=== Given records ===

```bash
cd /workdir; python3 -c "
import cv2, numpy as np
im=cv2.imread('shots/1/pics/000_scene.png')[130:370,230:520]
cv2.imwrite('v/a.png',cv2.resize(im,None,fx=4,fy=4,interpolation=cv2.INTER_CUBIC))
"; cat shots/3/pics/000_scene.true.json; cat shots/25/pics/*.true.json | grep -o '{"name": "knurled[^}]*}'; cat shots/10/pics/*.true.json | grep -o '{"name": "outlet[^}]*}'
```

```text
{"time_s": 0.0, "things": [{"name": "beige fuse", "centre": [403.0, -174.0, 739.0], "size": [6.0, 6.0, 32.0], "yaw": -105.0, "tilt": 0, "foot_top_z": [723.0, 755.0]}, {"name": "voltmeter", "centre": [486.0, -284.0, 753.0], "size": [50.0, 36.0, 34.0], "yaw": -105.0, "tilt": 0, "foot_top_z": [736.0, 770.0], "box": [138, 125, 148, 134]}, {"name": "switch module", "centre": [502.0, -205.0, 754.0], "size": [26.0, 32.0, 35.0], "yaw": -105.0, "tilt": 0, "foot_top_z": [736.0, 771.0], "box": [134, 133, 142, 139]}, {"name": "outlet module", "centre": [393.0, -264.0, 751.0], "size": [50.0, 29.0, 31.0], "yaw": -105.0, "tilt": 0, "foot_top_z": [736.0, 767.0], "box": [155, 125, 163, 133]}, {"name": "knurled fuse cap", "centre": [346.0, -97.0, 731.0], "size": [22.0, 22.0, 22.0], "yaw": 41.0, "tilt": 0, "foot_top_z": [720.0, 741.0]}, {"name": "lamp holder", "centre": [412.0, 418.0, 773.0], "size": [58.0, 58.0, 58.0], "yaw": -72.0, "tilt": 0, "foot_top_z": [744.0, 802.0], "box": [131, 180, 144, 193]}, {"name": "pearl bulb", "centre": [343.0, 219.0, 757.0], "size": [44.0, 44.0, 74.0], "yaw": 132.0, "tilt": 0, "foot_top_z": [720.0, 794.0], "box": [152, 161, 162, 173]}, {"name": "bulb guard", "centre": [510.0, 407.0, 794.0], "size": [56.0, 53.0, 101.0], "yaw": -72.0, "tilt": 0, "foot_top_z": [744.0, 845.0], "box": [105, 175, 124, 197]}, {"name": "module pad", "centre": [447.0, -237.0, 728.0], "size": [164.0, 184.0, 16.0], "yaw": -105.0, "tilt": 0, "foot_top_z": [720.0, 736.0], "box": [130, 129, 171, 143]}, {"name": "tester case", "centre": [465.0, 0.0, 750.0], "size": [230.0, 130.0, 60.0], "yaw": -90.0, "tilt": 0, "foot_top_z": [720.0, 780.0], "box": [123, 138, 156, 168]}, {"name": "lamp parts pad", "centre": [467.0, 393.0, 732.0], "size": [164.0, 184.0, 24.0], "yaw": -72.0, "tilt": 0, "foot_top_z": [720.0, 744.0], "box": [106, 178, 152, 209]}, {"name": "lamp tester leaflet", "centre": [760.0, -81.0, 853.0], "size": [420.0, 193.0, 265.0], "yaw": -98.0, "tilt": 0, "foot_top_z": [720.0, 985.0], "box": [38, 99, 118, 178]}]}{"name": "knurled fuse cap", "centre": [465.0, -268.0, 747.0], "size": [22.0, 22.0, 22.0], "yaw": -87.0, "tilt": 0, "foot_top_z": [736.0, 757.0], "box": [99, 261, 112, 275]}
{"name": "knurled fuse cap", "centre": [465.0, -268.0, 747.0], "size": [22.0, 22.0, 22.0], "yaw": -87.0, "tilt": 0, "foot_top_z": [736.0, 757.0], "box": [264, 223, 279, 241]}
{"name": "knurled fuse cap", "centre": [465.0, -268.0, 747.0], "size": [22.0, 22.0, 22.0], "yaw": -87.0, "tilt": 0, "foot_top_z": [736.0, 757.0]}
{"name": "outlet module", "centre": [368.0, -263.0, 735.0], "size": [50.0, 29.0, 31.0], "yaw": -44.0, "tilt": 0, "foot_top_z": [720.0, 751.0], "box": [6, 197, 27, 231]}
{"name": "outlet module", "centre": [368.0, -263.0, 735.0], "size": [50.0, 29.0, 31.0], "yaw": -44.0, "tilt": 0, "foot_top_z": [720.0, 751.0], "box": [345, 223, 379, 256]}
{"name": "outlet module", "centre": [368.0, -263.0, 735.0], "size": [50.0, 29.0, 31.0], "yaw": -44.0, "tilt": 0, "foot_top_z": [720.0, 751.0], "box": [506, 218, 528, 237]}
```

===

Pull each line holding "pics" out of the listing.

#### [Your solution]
im=cv2.imread('shots/1/pics/000_scene.png')[130:370,230:520]
"; cat shots/3/pics/000_scene.true.json; cat shots/25/pics/*.true.json | grep -o '{"name": "knurled[^}]*}'; cat shots/10/pics/*.true.json | grep -o '{"name": "outlet[^}]*}'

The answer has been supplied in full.